Not much to say about this, I just want to store it here: I'm sitting with this Tupac song, "Hold Ya Head," which Wayne, the guy I'm writing an article about, cited--specifically how important the line, "God bless the child that can hold his own", was to him when he was a teenager and felt God couldn't help him in the hell of despair, drugs, and violence he was in.

 This song is hard for me to enter into, it's so far from my experience--but I feel it touch me, like walking through a spiderweb, you feel its silk strands brush your face--some living being, here with me on Earth, has made this.

I'm intrigued by how people can have such entirely different lives––and yet have some meeting points... places the consciousnesses can brush against each other, like a breath.
I like that, I look for that. 

Tupac (2Pak) Shakur, "Hold Ya Head" (1993)
"God bless the child that can hold his own."

I was also wondering how much he consciously borrowed from Billie Holiday's "God Bless the Child [that's got his own]".
A quick google turns nothing up, but listening to it again now, there are echoes--certainly he knew her music: she's with him in his vision of heaven in "Thugz Mansion".
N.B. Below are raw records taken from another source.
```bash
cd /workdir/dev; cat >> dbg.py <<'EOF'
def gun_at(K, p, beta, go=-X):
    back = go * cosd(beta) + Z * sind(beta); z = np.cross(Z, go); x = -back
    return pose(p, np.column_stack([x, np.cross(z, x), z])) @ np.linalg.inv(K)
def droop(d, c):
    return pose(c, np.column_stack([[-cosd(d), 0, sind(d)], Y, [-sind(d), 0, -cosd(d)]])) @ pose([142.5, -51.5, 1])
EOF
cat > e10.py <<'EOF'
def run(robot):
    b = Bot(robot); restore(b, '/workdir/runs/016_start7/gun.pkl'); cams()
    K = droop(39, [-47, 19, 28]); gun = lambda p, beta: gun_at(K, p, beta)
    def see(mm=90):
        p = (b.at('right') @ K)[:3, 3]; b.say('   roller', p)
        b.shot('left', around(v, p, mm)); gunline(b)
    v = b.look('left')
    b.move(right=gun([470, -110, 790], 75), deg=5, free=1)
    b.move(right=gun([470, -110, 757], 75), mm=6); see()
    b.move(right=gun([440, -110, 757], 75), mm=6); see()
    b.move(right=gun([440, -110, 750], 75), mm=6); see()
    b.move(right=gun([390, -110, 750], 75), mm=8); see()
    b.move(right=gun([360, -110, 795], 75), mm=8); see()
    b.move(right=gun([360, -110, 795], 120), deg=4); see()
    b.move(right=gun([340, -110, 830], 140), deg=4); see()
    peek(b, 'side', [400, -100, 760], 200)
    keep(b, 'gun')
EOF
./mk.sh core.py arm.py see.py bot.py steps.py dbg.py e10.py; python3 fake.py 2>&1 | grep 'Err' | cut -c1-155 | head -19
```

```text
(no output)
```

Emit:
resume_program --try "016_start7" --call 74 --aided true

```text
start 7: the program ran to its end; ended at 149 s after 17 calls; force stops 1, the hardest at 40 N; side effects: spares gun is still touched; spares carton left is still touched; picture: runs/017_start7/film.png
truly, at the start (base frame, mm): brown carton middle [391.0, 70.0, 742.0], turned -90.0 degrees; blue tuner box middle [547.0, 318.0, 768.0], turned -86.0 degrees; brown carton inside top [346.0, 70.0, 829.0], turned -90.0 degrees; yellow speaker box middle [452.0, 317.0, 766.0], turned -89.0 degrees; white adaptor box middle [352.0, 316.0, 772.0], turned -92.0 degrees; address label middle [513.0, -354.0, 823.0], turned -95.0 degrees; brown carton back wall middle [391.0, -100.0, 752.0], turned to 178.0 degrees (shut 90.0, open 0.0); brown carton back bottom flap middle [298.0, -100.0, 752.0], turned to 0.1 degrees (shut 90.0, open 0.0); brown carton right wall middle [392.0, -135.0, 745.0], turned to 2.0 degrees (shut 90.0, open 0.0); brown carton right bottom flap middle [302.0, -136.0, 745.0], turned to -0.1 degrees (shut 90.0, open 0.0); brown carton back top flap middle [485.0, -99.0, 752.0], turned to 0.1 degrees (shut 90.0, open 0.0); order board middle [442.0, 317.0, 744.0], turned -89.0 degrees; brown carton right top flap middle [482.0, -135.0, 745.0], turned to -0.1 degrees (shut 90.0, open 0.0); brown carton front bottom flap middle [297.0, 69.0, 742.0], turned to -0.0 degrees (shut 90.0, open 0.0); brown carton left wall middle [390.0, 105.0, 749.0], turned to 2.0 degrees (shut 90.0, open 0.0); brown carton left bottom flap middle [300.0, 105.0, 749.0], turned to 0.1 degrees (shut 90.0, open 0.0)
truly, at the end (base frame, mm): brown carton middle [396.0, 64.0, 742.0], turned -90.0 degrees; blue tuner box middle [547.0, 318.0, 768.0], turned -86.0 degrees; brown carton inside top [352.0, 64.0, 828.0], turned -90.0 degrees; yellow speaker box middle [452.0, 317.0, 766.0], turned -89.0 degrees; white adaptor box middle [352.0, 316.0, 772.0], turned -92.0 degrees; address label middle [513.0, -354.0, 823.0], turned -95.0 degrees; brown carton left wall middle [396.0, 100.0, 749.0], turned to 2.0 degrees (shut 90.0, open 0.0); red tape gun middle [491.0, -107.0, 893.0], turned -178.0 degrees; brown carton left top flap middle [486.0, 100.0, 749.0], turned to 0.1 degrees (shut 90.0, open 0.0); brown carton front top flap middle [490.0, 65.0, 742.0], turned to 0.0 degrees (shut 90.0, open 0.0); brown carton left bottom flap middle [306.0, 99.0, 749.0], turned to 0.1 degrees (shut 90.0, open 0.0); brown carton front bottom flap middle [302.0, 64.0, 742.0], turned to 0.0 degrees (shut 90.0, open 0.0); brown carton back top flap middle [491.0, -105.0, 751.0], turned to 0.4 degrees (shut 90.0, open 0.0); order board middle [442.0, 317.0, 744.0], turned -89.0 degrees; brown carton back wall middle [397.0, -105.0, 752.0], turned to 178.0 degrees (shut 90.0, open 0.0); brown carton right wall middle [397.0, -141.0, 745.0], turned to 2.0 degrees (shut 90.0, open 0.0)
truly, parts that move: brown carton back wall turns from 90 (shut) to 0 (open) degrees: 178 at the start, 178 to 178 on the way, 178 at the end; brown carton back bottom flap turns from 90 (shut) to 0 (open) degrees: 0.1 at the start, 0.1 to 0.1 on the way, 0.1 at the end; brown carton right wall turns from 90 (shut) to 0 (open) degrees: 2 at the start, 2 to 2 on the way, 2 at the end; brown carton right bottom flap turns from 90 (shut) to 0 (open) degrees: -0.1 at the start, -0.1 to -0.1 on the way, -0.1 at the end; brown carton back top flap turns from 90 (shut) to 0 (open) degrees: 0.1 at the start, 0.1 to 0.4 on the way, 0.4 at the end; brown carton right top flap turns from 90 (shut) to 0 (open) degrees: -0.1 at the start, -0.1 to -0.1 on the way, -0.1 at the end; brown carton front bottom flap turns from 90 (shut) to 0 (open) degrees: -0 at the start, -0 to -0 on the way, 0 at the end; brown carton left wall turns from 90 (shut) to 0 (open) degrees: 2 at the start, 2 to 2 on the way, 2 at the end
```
"God Bless the Child", written by Billie Holiday and Arthur Herzog, Jr. in 1939; this performance, 1950



From "Thugz Mansion" by 2Pac
"Dear momma don't cry, your baby boy's doing good
Tell the homies I'm in heaven and they ain't got hoods
Seen a show with Marvin Gaye last night, it had me shook
Drinkin' peppermint Schnapps, with Jackie Wilson, and Sam Cooke
Then some lady named Billie Holiday sang
Sitting there kicking it with Malcolm, 'til the day came"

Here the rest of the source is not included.